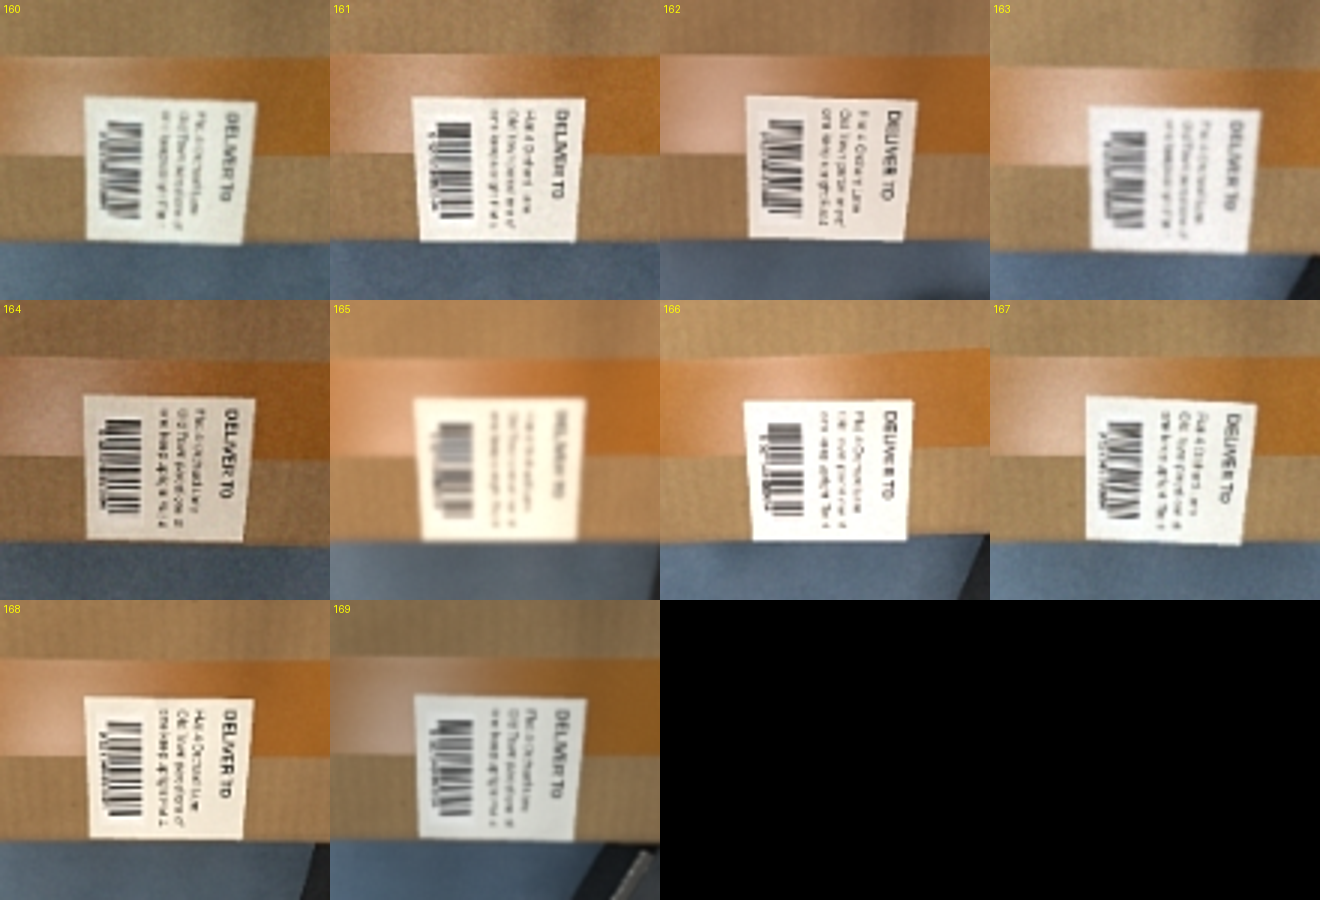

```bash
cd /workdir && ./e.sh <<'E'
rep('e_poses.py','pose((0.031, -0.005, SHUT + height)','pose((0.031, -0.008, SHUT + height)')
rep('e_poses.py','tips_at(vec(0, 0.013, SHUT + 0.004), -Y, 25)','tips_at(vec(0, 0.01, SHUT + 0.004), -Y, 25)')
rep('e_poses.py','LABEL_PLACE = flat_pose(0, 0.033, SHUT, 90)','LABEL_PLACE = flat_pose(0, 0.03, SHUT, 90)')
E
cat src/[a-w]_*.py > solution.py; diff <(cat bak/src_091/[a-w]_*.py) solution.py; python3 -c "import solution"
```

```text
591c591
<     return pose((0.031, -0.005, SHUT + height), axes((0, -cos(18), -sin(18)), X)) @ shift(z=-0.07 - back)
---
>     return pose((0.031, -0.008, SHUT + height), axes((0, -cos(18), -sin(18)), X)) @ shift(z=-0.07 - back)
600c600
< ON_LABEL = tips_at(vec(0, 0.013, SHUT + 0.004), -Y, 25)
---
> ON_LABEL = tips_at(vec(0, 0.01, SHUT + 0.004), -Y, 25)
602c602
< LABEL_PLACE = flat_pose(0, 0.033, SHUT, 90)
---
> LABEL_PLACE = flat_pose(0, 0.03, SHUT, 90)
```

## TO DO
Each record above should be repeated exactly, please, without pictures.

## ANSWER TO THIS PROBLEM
```bash
cd /workdir && ./e.sh <<'E'
rep('e_poses.py','pose((0.031, -0.005, SHUT + height)','pose((0.031, -0.008, SHUT + height)')
rep('e_poses.py','tips_at(vec(0, 0.013, SHUT + 0.004), -Y, 25)','tips_at(vec(0, 0.01, SHUT + 0.004), -Y, 25)')
rep('e_poses.py','LABEL_PLACE = flat_pose(0, 0.033, SHUT, 90)','LABEL_PLACE = flat_pose(0, 0.03, SHUT, 90)')
E
cat src/[a-w]_*.py > solution.py; diff <(cat bak/src_091/[a-w]_*.py) solution.py; python3 -c "import solution"
```

```text
591c591
<     return pose((0.031, -0.005, SHUT + height), axes((0, -cos(18), -sin(18)), X)) @ shift(z=-0.07 - back)
---
>     return pose((0.031, -0.008, SHUT + height), axes((0, -cos(18), -sin(18)), X)) @ shift(z=-0.07 - back)
600c600
< ON_LABEL = tips_at(vec(0, 0.013, SHUT + 0.004), -Y, 25)
---
> ON_LABEL = tips_at(vec(0, 0.01, SHUT + 0.004), -Y, 25)
602c602
< LABEL_PLACE = flat_pose(0, 0.033, SHUT, 90)
---
> LABEL_PLACE = flat_pose(0, 0.03, SHUT, 90)
```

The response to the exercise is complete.